—J'avais oublié cette enfant maladroite. Qu'est-elle devenue?
—Je l'ignore. Elle est morte peut-être.
—Qu'importe! il ne faut pas s'inquiéter des fourmis qu'on écrase en marchant.
—Elle t'aimait, cette aimable créature, dit le poëte, attristé.
—Ne parle plus de cela, répliqua Ta-Kiang en fronçant le sourcil. Nous touchons au but. Pourquoi n'a-t-on pas encore attaqué la Ville Rouge?

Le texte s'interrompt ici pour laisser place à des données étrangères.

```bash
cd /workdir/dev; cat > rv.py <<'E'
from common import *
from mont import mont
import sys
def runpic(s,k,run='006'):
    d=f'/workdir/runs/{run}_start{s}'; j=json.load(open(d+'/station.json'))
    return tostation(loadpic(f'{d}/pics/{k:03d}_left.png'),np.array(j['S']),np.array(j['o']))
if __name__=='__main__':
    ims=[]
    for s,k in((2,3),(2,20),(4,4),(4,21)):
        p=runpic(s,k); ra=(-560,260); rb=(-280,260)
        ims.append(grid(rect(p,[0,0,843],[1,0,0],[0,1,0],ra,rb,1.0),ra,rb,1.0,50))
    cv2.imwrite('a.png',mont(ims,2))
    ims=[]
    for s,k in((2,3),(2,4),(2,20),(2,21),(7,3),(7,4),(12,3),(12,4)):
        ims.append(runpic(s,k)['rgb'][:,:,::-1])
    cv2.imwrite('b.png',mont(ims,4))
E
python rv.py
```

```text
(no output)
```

Le Grand Bonze, qui se tenait immobile à l'entrée de la tente, s'avança et dit, après s'être prosterné:
—Frère Aîné du Ciel, tes guerriers étaient las. Vois d'ailleurs cette fusée devant la portière de ta tente: quand tu l'allumeras, les quatre parties de ton armée attaqueront en même temps les quatre portes de la Cité Sacrée. Mais il faut, avant le combat, rendre à Kouan-Te les honneurs convenables; tu as retardé jusqu'à ce jour la cérémonie qui lui est chère entre toutes; si tu l'omettais plus longtemps, le Pou-Sah des batailles pourrait se retirer de toi.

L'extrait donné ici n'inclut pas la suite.